Patients with CFS may be of any age, of either sex, and from all walks of life; the typical patient.
The onset is often sudden, frequently after an acute "viral" syndrome. In unusual cases, CFS follows in the wake not of a nondescript "flulike" illness but of a well-defined acute infectious illness, including cronic fatigue syndrome.
Some patients appear to be completely disabled by the fatigue, cognitive impairment, muscle weakness, and pain. There is growing evidence of objective biologic abnormalities in patients with CFS. Various imaging and functional studies of the central nervous system and immune system have been reported, and these include low levels of circulating immune complexes, elevated total complement (CH50), elevated IgG, atypical lymphocytosis, elevated alkaline phosphatase, low lactate dehydrogenase, elevated total cholesterol, and low levels of antinuclear antibody. No infectious agent has been convincingly shown to be a cause of CFS.
A patient with cronic fatigue, as described, should have the following diagnostic tests: complete blood count, manual differential white blood cell count, erythrocyte sedimentation rate, chemistry panel, thyroid-stimulating hormone, antinuclear antibody, rheumatoid factor.
Management of the patient with CFS requires more than pharmacotherapy. First, the clinician must make a personal judgment as to whether patients are accurately relating their symptoms--both those that they admit to and those that they deny. CFS is an illness defined only by symptoms. Thus, an occasional patient seeking secondary gain may fabricate a "perfect story" for CFS.
No treatment has been proved to benefit patients with CFS in large randomized controlled trials that have been replicated by other investigators in other populations of patients. Moreover, without a better understanding of the pathogenesis of CFS, it is unlikely that definitive treatment.
The most widely used treatment of CFS is sedating tricyclic antidepressant agents in low doses: amitriptyline (Elavil)* or doxepin (Sinequan),* 5 to 20 mg at bedtime. For unusually low doses, the liquid form of the medication may be necessary. Low-dose tricyclic agents have been proved efficacious.

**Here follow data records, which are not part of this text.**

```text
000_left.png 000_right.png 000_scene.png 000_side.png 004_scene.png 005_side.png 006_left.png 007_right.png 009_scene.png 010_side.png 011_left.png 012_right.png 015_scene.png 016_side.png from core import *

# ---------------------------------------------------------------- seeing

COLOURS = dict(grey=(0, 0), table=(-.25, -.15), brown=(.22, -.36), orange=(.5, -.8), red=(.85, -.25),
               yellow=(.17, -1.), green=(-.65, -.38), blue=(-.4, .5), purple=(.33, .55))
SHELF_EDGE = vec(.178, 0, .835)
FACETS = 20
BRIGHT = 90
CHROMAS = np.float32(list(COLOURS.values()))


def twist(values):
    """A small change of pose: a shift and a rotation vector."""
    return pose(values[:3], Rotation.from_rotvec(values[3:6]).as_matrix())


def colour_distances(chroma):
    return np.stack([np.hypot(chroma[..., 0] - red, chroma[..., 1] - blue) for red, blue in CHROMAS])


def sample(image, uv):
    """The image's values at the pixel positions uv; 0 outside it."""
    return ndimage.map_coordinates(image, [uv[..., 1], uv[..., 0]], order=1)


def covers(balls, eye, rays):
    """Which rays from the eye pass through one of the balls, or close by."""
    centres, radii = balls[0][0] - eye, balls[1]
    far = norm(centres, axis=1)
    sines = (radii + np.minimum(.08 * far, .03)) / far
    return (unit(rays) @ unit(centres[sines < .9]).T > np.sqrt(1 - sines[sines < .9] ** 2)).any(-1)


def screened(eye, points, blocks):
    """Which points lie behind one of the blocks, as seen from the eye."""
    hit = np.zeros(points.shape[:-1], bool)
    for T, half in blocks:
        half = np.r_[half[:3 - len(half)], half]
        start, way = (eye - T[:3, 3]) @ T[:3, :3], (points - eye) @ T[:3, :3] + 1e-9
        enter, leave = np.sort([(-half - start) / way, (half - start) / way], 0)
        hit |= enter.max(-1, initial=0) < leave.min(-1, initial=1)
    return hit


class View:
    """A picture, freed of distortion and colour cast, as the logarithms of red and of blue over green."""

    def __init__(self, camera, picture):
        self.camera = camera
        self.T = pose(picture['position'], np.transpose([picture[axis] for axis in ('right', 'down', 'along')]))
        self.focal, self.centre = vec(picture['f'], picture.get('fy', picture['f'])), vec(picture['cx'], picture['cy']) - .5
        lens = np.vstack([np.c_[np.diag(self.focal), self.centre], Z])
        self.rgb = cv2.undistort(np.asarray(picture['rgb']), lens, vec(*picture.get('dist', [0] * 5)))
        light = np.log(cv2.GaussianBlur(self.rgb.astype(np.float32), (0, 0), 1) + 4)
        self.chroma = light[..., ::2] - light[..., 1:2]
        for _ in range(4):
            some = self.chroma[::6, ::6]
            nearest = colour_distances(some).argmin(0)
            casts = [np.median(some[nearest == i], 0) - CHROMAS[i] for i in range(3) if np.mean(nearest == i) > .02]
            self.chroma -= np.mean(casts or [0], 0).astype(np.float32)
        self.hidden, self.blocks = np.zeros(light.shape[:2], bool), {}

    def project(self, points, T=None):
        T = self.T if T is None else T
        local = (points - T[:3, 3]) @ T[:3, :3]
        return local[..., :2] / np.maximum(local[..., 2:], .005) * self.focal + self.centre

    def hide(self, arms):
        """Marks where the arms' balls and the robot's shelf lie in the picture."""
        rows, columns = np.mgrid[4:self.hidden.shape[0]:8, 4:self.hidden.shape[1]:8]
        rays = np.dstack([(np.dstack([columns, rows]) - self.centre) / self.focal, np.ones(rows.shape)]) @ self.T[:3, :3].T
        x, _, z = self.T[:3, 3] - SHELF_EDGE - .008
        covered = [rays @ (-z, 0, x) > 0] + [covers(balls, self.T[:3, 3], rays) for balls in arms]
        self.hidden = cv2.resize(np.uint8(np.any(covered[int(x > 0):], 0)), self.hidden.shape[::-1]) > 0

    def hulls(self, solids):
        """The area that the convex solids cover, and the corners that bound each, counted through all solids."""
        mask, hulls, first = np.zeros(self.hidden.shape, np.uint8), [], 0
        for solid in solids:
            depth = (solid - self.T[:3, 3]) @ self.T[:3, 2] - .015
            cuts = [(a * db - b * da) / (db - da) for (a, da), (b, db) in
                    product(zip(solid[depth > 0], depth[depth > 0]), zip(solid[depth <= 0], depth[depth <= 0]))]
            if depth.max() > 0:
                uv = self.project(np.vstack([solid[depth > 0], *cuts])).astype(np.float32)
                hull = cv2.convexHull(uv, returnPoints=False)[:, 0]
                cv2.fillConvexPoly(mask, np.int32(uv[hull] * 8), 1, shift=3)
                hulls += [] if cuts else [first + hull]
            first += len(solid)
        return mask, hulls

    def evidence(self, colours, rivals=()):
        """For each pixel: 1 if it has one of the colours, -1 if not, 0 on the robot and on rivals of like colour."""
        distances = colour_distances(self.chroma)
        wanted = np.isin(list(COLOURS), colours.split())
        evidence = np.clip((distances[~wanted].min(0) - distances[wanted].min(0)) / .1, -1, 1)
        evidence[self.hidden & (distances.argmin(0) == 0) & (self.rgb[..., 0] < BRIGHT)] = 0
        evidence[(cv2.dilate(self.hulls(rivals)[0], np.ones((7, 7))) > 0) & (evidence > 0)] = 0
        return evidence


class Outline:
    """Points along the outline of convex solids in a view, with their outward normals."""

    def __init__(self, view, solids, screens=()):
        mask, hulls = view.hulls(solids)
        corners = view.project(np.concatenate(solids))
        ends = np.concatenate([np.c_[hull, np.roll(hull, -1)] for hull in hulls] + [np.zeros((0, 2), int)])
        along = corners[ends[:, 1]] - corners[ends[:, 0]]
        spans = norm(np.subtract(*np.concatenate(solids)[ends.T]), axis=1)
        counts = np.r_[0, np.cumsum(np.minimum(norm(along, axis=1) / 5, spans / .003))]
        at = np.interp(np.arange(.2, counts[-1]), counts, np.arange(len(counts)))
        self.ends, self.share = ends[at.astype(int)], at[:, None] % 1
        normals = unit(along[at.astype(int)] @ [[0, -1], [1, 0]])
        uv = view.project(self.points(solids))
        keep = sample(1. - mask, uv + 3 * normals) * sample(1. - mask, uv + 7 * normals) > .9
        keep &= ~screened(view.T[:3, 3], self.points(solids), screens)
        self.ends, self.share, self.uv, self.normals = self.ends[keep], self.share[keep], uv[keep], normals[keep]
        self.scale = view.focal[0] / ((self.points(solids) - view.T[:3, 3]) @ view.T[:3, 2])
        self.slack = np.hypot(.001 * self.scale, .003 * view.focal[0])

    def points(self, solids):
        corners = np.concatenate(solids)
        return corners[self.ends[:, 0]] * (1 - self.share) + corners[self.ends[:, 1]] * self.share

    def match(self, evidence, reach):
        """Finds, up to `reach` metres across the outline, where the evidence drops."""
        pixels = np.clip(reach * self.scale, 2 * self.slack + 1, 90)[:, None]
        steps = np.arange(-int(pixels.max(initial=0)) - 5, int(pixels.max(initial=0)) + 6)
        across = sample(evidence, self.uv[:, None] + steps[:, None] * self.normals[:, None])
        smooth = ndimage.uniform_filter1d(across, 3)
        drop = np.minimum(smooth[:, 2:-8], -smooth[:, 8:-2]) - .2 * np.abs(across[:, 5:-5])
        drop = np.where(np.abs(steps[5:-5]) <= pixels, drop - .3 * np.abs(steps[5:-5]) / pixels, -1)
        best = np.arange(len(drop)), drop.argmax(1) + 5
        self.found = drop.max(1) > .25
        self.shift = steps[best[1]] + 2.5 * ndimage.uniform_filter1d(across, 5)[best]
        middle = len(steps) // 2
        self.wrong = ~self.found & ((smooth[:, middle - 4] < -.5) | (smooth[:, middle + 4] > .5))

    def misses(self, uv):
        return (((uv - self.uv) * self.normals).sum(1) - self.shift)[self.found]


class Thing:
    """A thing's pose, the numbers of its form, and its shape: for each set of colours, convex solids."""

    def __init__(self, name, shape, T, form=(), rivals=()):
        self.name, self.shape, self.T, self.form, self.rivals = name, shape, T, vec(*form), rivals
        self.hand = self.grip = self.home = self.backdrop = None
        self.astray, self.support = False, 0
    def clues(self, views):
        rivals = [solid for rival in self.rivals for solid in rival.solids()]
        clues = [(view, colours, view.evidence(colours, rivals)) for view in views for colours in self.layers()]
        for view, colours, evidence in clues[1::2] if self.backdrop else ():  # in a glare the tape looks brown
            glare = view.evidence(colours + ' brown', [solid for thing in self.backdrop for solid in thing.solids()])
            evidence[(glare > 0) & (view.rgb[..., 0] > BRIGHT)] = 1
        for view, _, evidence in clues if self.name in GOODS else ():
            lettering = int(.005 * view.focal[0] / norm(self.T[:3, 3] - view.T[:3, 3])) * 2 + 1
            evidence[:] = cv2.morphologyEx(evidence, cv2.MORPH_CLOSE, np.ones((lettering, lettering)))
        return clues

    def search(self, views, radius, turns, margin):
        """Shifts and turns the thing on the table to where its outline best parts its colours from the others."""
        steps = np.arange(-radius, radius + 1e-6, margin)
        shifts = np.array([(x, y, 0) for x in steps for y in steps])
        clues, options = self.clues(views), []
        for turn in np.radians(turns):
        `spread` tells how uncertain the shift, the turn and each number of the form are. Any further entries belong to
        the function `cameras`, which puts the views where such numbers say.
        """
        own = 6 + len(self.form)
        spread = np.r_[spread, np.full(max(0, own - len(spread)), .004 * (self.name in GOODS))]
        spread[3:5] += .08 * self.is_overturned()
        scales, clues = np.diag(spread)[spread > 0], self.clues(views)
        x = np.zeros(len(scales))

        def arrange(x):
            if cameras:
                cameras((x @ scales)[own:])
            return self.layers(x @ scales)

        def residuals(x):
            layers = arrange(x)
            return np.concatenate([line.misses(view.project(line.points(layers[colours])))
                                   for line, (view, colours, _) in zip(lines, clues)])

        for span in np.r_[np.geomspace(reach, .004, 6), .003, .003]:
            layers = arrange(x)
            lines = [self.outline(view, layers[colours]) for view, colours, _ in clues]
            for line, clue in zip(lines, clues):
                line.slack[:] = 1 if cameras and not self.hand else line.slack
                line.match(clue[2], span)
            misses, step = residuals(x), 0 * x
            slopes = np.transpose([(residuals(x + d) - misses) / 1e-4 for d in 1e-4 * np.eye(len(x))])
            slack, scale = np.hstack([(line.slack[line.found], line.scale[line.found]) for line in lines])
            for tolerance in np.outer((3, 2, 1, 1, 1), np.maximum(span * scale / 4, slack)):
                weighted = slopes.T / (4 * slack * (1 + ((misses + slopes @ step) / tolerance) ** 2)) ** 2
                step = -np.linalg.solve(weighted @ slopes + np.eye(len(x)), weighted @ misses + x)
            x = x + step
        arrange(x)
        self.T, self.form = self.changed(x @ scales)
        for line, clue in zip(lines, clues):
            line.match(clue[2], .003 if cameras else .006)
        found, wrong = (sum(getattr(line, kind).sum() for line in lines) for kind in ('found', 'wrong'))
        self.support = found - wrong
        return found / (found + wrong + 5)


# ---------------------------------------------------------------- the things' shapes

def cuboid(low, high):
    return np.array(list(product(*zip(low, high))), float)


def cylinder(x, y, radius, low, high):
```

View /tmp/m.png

Half or more of patients with CFS develop major depression in the months and years after the onset of their illness, although only a minority have experienced an episode of depression in the years before their illness. When patients are suffering from depression, antidepressant therapy is effective .
Panic disorder and generalized anxiety disorder may be more common in patients with CFS, after the onset of the illness.
The majority of patients with CFS experience myalgias, arthralgias, headaches, and migratory paresthesias.
Because there is no proven infectious cause of CFS, it is not surprising that antimicrobial agents are rarely used.
Several controlled trials of intravenous immune globulin* have been tried, on the premise that some kind of immune dysregulation may explain CFS.
Many patients with CFS have experienced atopic symptoms since childhood, and the atopic symptoms.
A substantial fraction of patients with CFS have modest abnormalities of the autonomic nervous system, leading to neurally mediated hypotension.